I emailed email personnel`@`sf3.org to say:

1. there's a conversation about all this stuff, for the several minutes prior to [link to Discord discussion]
2. I'm willing to put in 3-5 hours of work or a small monetary donation to help figure this out next year

and that way WisCon's tech committee can take me up on that when they have a chance to take a breath. Anyone else who is interested, please follow my lead; I know I can't do this alone but together we can make a backchannel 2.0 that suits more people's needs and rises to meet our values.


One thing that came up in oral discussion in a small spontaneous videocall: some people really like the topic-based structure because then they know, for example, if they go into a "video games" channel, it's ok to just start saying stuff about videogames, to have conversations about that, etc. I only realized today how that didn't particularly suit me, because I trust that I'll be able to meet any person at WisCon and have an interesting conversation with them that ranges over various topics, and I want to basically start with the person, not the topic -- connection BEFORE content, not connection-through-content. The way I ended up doing this was by announcing (in the spontaneous meetup channels and in the "lobby"): "hey, I'm holding an impromptu short Jitsi videocall right now for the next 20 minutes, anyone want to talk?" and talking fluidly with the 1-6 people who showed up, about whatever topics came up. There's one day left in the con and perhaps I'll try some experiments to see whether there's a Discord-based channel/home (or whether I could make one) for the kind of conversation I'm talking about.

What if we did more of this? People also talked about year-round or more frequent WisCon or mini-WisCon events. Again I'll quote/edit what I said:

There needs to be Safety consistently available to moderate the space and help it stay safe. If the current Safety staff say, after this year's con, "it took more people than it usually does, here is how many person-hours it took over the course of 5 days to moderate this" then accounting for that is going to be a key factor in how often this kind of space can exist.

However!

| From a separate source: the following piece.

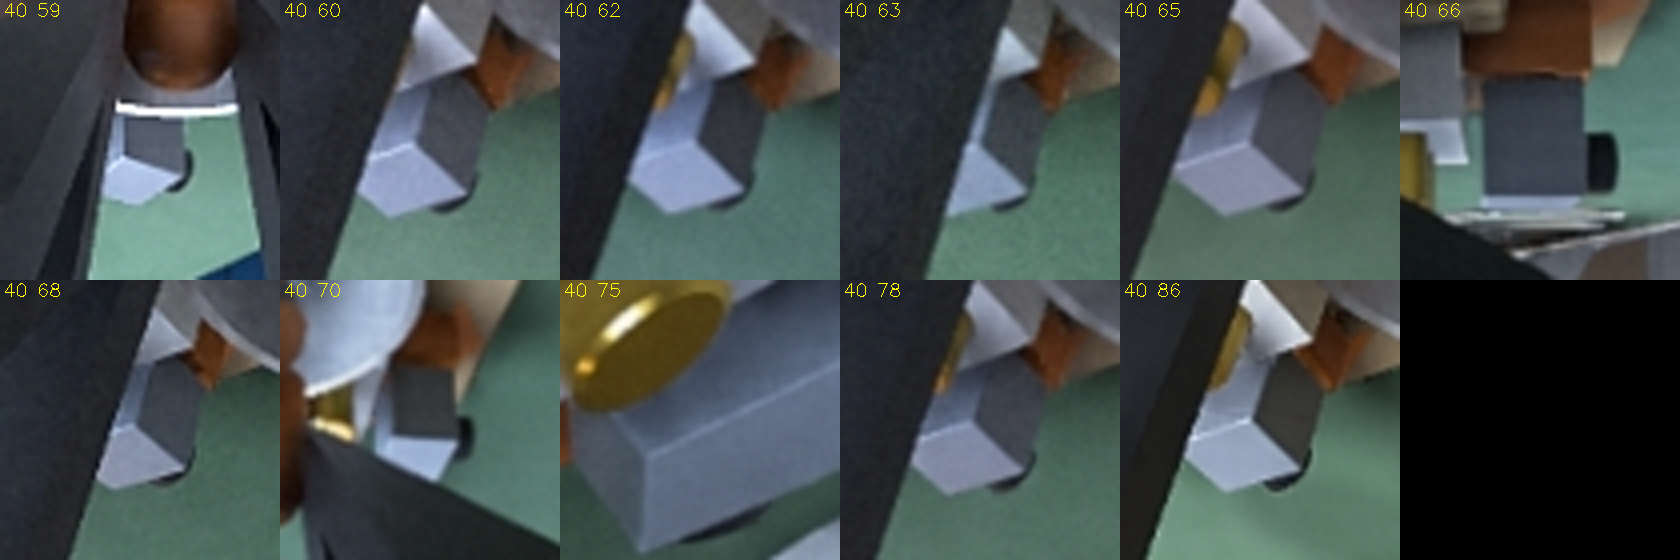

WisCon-inspired mini events that WisCon publicizes, like "here are this month's WisCon-inspired events that are indepedently run and organized" would be lower-stakes; 5-10 different book groups, cons, meetups, friend groups, etc. all around the world could take turns hosting online WisCon-ish panels, and discussion in ephemeral spaces (the "ephemeral" is important).

I love the idea of different meetup groups, book clubs, institutions like the Speculative Literature Foundation, etc. taking on the task of rotating around having WisCon-ish panels/sessions remotely, a few per month, and hosting ephemeral discussion about it -- WisCon could publicize and link to it but not say "this is run by WisCon and will be monitored by WisCon's Safety folks", just, this is an org trying to keep WisCon-y stuff going. Like FOGCon & Think Galacticon stuff -- cross-publicizing.

Otherwise Auction: went all right! I may have more thoughts later. This was meant to be a quick post. Very grateful to everyone who donated, helped work on the auction, bid, and/or laughed/enjoyed!

Next year's guests: People who read this journal may know that I am kind of a Zen Cho superfan and am extremely excited that she is one of next year's Guests of Honor. I have emailed in and nominated her for WisCon GoH a few times now. At Penguicon a few years ago I proposed and led a Zen Cho appreciation session that ended up just being me monologuing about themes in her work for 45 minute. Thus: I will be proposing some panels for WisCon 45 as soon as I can.